We see God's love for us in this: we have a Savior who entered into our suffering world as a man and learned to triumph in the midst of it. Day by day throughout his 33 years on earth He learned obedience by living every single moment completely surrendered to the will and pleasure of His Heavenly Father (Heb. 5:7-9). The triumph of the cross was won in a few agonizing but short hours, but wasn't it the daily obedience of Christ to His Father that prepared Him for the victory of Redemption?

Sin has wrecked this world and left every person alive wounded in some way by affliction. It has left many souls searching for meaning and coming up short. But there is purpose in suffering for the people of God, and He has promised to work it all for good. Oh, that I may know Christ and the fellowship of sharing in His suffering. Let me turn to Christ--His example, His power, and His help--in every situation. What is the goal? There is divine power in suffering triumphantly with Christ that will draw men to Him. And we will know our Savior better, in ways we could not have known except by experiencing His own near and real presence while enduring affliction. There's nothing like hearing a child say, "Mom, because of this, I've learned to trust God and find His comfort even more." There's nothing like saying it myself.
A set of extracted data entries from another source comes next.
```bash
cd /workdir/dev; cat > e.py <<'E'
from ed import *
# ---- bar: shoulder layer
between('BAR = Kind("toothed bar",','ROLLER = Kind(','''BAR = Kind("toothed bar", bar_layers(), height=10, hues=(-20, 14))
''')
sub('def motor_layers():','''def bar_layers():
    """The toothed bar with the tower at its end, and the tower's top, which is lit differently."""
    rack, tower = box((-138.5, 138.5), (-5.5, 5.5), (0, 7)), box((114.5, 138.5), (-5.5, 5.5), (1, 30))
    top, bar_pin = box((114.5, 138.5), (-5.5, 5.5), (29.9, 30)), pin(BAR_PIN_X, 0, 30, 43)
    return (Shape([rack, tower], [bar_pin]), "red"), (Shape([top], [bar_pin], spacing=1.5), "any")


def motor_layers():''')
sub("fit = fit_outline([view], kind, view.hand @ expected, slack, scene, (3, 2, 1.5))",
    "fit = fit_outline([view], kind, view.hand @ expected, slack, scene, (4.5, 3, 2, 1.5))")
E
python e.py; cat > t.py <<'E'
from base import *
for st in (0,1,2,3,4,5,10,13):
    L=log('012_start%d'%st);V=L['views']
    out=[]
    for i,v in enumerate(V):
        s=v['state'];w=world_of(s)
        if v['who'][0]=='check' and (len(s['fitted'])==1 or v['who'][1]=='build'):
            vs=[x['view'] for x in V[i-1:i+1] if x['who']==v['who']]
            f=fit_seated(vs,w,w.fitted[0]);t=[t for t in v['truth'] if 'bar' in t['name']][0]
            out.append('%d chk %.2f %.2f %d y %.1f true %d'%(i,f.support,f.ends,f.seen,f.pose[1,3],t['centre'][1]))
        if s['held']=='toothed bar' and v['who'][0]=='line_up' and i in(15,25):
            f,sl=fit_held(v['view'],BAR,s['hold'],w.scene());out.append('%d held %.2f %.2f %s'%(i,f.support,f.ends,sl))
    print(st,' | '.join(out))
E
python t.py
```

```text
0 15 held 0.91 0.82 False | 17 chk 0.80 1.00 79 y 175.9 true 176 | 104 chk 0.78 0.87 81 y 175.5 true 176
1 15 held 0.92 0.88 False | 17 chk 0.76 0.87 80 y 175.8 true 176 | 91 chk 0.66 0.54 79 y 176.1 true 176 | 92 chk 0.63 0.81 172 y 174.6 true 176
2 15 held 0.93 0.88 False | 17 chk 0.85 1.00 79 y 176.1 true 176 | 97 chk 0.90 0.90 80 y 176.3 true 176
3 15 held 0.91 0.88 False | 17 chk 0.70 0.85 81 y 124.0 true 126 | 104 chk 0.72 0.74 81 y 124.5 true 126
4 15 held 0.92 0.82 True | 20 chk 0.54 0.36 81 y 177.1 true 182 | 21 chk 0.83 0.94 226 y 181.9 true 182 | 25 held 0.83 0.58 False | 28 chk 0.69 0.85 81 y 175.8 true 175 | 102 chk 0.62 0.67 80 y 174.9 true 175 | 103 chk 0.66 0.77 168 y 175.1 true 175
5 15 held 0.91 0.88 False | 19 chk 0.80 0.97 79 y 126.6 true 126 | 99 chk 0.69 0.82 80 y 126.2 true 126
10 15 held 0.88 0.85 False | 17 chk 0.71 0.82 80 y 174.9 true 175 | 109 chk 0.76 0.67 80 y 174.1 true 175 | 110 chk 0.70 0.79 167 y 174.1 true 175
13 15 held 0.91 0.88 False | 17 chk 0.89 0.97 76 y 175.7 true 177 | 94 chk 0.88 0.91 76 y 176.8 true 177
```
Philippians 3:10-11 "that I may know him and the power of his resurrection, and may share his sufferings, becoming like him in his death, that by any means possible I may attain the resurrection from the dead."

2 comments:

Beth said...

Leah, I'm so sorry you're going through this. It's not fun, for sure. I hope you're all healed by this time, but I'm praying just the same.

leah said...

Beth--We are all healed (for now) and I'm certainly not the only one going through this. I talked with a mom today who has 4 kids and they have each taken a turn with the stomach flu, one each week. It's good to lean into the Lord during times like this!